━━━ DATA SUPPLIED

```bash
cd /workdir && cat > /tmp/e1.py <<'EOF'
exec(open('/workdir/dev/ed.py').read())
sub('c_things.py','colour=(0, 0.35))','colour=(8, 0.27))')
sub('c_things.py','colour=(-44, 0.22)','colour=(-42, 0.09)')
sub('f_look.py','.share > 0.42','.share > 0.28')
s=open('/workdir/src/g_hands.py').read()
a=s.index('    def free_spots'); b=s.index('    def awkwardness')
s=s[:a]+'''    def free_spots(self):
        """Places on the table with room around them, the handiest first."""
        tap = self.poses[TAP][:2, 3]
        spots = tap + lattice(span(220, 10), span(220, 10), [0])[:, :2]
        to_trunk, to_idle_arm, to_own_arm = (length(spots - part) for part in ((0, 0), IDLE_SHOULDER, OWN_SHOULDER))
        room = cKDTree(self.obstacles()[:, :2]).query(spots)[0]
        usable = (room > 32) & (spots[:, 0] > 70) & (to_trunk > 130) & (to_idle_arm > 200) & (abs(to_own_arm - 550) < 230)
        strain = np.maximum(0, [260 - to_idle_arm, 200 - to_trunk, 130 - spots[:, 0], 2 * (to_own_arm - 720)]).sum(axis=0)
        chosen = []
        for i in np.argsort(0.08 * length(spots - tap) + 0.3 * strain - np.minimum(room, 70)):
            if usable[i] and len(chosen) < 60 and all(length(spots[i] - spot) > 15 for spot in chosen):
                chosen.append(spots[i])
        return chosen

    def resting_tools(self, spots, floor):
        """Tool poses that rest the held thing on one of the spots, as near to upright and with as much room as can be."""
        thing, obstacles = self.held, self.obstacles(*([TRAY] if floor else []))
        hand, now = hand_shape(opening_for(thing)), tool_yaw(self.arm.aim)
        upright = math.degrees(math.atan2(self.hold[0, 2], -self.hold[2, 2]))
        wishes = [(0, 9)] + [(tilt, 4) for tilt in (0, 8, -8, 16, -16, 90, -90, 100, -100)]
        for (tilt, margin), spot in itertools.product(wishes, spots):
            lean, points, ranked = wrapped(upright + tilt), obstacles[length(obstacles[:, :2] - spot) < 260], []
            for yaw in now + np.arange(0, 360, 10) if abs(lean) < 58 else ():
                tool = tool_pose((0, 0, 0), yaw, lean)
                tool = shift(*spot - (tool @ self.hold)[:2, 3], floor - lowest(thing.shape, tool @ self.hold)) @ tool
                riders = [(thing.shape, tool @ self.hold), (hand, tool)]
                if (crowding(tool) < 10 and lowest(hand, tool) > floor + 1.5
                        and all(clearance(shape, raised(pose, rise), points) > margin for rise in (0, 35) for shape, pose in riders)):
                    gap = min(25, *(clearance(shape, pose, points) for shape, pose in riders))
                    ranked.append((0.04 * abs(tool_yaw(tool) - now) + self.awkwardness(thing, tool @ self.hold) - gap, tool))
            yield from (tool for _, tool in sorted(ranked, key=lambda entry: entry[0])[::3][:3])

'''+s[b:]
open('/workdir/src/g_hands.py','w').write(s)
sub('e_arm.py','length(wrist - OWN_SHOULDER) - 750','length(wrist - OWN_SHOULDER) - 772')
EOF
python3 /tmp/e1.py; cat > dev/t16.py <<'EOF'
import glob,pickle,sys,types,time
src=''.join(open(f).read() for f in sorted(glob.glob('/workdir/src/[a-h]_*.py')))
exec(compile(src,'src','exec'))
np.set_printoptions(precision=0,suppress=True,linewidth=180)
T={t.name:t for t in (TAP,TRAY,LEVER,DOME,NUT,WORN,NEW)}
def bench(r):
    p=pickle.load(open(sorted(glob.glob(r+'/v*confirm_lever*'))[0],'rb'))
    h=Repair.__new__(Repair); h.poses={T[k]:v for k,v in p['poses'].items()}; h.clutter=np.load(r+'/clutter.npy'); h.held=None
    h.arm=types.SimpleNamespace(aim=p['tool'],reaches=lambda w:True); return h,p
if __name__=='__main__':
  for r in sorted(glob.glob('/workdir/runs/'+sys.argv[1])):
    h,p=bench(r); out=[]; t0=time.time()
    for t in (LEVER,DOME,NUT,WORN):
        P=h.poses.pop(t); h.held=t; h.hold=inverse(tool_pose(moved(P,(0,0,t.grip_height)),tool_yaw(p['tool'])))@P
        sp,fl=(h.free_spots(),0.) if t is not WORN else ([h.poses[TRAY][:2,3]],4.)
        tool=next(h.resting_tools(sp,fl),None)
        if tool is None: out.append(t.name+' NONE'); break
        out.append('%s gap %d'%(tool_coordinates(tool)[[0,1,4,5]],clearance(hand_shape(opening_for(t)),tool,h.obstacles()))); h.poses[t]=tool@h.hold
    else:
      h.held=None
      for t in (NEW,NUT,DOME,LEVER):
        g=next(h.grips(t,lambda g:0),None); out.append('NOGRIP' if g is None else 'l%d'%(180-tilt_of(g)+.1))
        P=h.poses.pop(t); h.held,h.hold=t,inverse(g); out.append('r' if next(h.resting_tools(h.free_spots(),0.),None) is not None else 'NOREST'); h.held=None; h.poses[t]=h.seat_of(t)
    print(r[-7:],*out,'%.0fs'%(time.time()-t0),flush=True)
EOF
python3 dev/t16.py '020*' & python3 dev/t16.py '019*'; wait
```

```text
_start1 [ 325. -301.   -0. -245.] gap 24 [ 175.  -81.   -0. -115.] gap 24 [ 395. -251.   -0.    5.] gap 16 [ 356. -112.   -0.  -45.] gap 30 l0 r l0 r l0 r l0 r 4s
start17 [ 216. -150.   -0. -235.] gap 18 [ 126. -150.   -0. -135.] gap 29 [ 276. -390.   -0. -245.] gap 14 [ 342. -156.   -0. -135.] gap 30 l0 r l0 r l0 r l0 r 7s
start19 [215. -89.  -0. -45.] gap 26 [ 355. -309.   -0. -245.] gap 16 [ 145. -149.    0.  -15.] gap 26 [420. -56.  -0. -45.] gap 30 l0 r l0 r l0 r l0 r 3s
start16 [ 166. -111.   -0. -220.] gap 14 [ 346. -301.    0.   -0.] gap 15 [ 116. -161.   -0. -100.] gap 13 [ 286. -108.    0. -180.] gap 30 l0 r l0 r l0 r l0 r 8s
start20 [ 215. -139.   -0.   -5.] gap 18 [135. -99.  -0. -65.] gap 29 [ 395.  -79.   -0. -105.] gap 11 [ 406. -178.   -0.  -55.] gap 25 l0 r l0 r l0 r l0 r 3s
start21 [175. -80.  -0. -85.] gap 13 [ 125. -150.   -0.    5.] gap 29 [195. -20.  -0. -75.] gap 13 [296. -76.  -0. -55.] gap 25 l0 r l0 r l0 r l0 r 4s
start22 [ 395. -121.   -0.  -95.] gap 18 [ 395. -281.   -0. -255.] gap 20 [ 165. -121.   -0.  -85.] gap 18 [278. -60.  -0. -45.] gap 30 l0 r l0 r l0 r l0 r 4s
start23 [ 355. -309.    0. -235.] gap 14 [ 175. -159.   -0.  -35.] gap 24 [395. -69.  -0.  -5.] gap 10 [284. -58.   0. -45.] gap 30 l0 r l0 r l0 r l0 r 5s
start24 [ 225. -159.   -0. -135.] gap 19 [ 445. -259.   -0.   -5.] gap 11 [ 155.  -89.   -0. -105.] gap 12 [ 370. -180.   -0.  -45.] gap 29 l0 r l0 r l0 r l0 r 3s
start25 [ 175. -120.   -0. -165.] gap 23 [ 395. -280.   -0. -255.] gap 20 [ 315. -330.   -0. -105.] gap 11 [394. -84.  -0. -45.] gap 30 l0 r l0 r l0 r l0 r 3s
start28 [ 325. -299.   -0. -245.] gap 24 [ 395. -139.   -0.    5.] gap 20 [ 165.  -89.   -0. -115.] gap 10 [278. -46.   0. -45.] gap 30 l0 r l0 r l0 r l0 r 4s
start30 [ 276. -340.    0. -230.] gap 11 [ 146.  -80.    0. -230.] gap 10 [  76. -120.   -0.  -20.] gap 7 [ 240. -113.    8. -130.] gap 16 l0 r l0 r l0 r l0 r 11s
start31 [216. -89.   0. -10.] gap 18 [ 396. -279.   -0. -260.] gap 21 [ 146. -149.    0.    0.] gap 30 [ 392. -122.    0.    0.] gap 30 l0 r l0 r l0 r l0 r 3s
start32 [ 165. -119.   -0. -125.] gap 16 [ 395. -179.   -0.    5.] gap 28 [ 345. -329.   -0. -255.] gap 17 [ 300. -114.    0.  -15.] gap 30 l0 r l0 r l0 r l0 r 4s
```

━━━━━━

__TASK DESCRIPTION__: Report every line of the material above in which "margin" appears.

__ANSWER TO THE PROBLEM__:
        for (tilt, margin), spot in itertools.product(wishes, spots):
                        and all(clearance(shape, raised(pose, rise), points) > margin for rise in (0, 35) for shape, pose in riders)):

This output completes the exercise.